Buku sejarah yang membosankan, museum kumpulan manekin, perpustakaan yang lebih tepat dinamai gudang buku, kurangnya peneliti sejarah, hingga minimnya narator milenial membuat generasi ke genarasi semakin tercerabut dari akar sejarahnya yang amat keren dan justru mengagung-agungkan kapitalisme barat dan khilafah timur yang dipaksakan menjadi gaya hidup.
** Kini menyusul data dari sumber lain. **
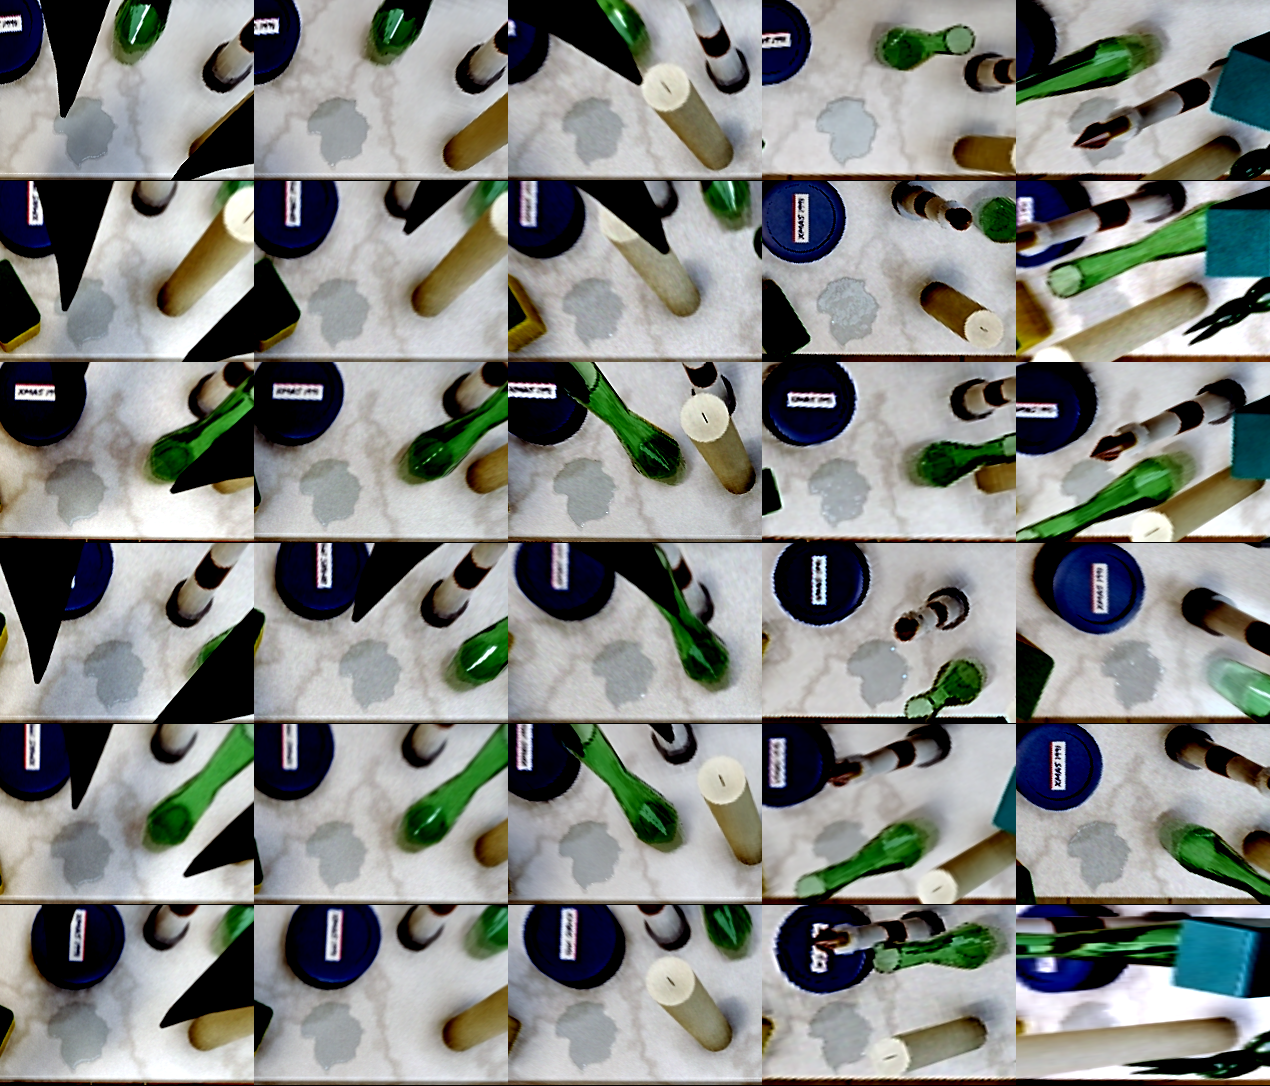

Benarlah pepatah “Tuntutlah ilmu sampai ke negeri China,” tetapi pulang dan benamkanlah ilmu-ilmu pengetahuan itu ke dalam konteks Nusantara. Masa kolonialisme Belanda selama 350 tahun mau tidak mau memang mengkerdilkan sikap kritis dan percaya diri bangsa, maka kita perlu kembali pada kesadaran bahwa kita terlahir dari rahim bangsa yang besar. Seperti cerita telur Elang yang dierami Ayam, hal itu tak akan mengubah Elang jadi Ayam dan pada waktunya Elang tetap akan mengarungi langit. Pada waktunya, Sang Garuda akan kembali menguasai langit dengan sayap gagahnya, dan waktu itu adalah sekarang.